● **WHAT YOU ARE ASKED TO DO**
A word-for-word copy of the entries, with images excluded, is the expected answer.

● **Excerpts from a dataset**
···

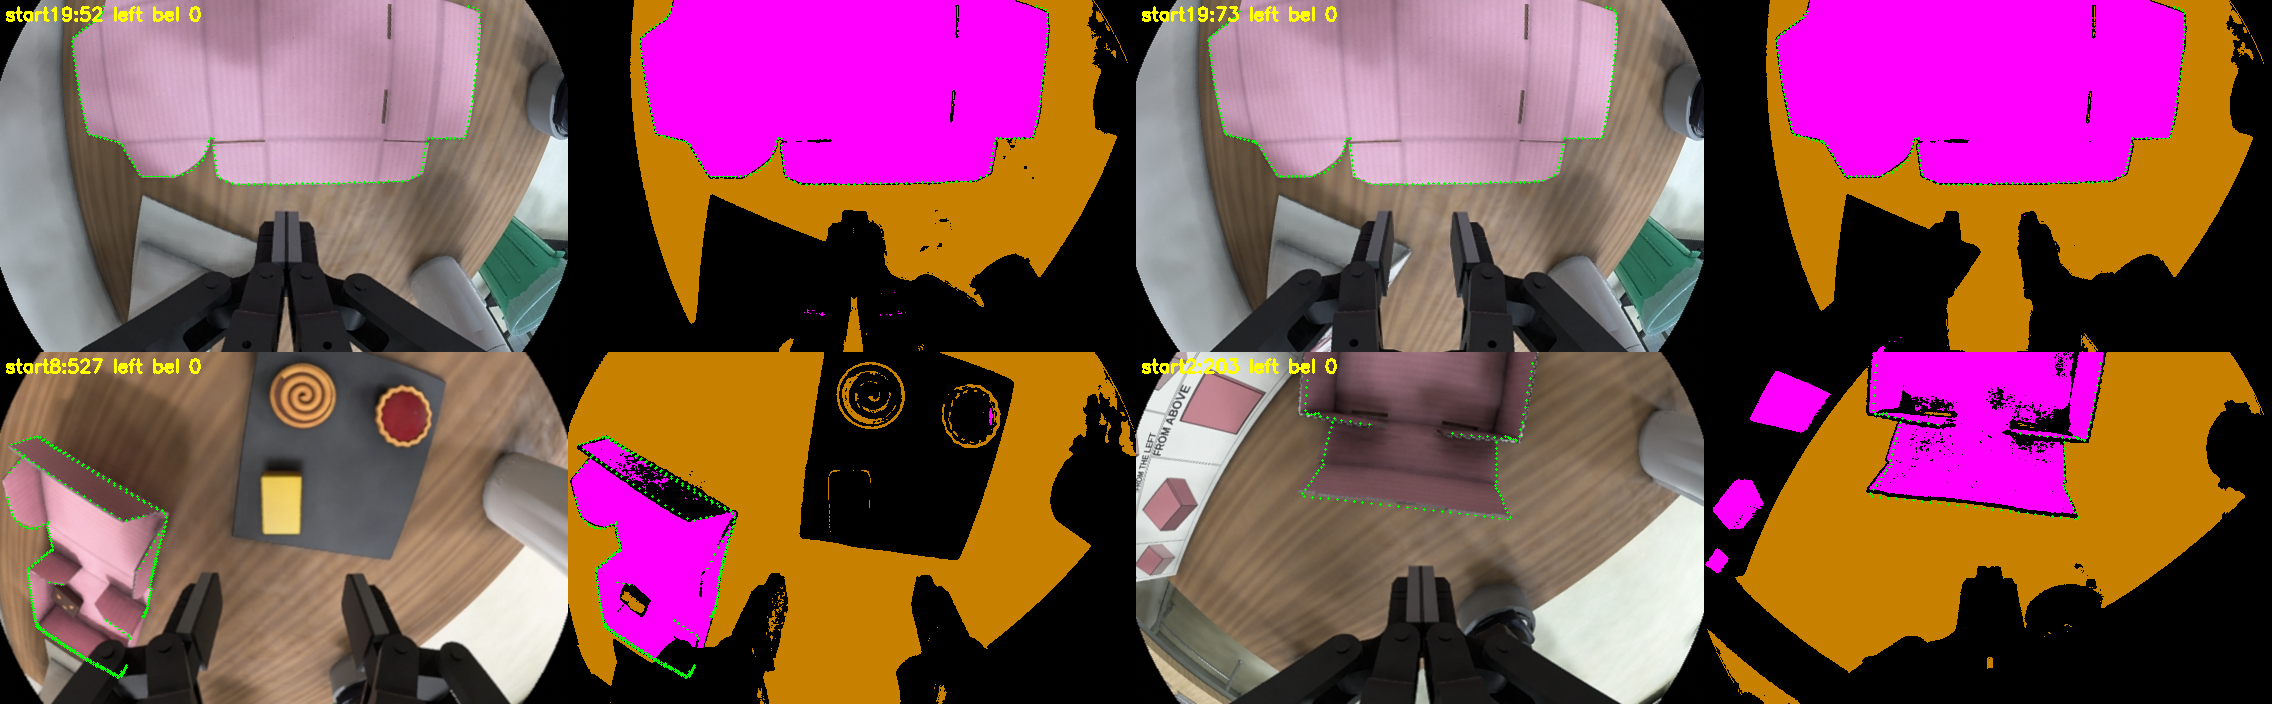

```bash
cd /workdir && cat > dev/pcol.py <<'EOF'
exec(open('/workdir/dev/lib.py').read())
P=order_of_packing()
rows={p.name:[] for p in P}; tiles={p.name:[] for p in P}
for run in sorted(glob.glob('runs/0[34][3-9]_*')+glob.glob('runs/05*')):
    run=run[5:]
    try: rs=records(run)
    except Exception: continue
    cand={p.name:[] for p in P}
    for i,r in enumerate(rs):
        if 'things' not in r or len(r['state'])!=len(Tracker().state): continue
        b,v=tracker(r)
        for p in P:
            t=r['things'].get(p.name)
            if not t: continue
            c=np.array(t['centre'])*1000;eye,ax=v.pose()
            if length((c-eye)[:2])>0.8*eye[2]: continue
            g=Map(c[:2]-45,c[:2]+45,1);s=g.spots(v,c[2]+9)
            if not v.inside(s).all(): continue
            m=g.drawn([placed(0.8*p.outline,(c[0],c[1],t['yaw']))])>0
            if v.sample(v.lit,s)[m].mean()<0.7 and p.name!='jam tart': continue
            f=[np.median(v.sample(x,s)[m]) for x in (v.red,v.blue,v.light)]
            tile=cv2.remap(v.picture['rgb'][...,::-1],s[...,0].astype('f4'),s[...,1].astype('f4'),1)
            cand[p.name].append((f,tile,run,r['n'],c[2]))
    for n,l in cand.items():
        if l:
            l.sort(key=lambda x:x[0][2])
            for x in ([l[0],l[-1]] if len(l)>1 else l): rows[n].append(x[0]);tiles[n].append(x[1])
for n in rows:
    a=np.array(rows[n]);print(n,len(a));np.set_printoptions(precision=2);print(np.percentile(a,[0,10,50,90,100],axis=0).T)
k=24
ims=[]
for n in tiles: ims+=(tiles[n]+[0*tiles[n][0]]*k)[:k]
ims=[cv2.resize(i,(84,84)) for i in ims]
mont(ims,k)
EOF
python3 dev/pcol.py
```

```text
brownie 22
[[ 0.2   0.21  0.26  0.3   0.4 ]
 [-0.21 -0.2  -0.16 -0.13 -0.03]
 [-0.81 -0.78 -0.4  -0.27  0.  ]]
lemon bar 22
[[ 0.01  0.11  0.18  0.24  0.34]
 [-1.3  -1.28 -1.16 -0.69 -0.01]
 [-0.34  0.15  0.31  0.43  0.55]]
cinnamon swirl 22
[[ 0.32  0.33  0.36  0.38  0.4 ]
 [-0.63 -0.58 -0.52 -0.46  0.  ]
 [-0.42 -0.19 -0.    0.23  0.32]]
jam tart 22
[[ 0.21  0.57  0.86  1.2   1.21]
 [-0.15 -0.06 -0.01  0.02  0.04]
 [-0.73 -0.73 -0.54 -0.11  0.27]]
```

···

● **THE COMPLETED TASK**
```bash
cd /workdir && cat > dev/pcol.py <<'EOF'
exec(open('/workdir/dev/lib.py').read())
P=order_of_packing()
rows={p.name:[] for p in P}; tiles={p.name:[] for p in P}
for run in sorted(glob.glob('runs/0[34][3-9]_*')+glob.glob('runs/05*')):
    run=run[5:]
    try: rs=records(run)
    except Exception: continue
    cand={p.name:[] for p in P}
    for i,r in enumerate(rs):
        if 'things' not in r or len(r['state'])!=len(Tracker().state): continue
        b,v=tracker(r)
        for p in P:
            t=r['things'].get(p.name)
            if not t: continue
            c=np.array(t['centre'])*1000;eye,ax=v.pose()
            if length((c-eye)[:2])>0.8*eye[2]: continue
            g=Map(c[:2]-45,c[:2]+45,1);s=g.spots(v,c[2]+9)
            if not v.inside(s).all(): continue
            m=g.drawn([placed(0.8*p.outline,(c[0],c[1],t['yaw']))])>0
            if v.sample(v.lit,s)[m].mean()<0.7 and p.name!='jam tart': continue
            f=[np.median(v.sample(x,s)[m]) for x in (v.red,v.blue,v.light)]
            tile=cv2.remap(v.picture['rgb'][...,::-1],s[...,0].astype('f4'),s[...,1].astype('f4'),1)
            cand[p.name].append((f,tile,run,r['n'],c[2]))
    for n,l in cand.items():
        if l:
            l.sort(key=lambda x:x[0][2])
            for x in ([l[0],l[-1]] if len(l)>1 else l): rows[n].append(x[0]);tiles[n].append(x[1])
for n in rows:
    a=np.array(rows[n]);print(n,len(a));np.set_printoptions(precision=2);print(np.percentile(a,[0,10,50,90,100],axis=0).T)
k=24
ims=[]
for n in tiles: ims+=(tiles[n]+[0*tiles[n][0]]*k)[:k]
ims=[cv2.resize(i,(84,84)) for i in ims]
mont(ims,k)
EOF
python3 dev/pcol.py
```

```text
brownie 22
[[ 0.2   0.21  0.26  0.3   0.4 ]
 [-0.21 -0.2  -0.16 -0.13 -0.03]
 [-0.81 -0.78 -0.4  -0.27  0.  ]]
lemon bar 22
[[ 0.01  0.11  0.18  0.24  0.34]
 [-1.3  -1.28 -1.16 -0.69 -0.01]
 [-0.34  0.15  0.31  0.43  0.55]]
cinnamon swirl 22
[[ 0.32  0.33  0.36  0.38  0.4 ]
 [-0.63 -0.58 -0.52 -0.46  0.  ]
 [-0.42 -0.19 -0.    0.23  0.32]]
jam tart 22
[[ 0.21  0.57  0.86  1.2   1.21]
 [-0.15 -0.06 -0.01  0.02  0.04]
 [-0.73 -0.73 -0.54 -0.11  0.27]]
```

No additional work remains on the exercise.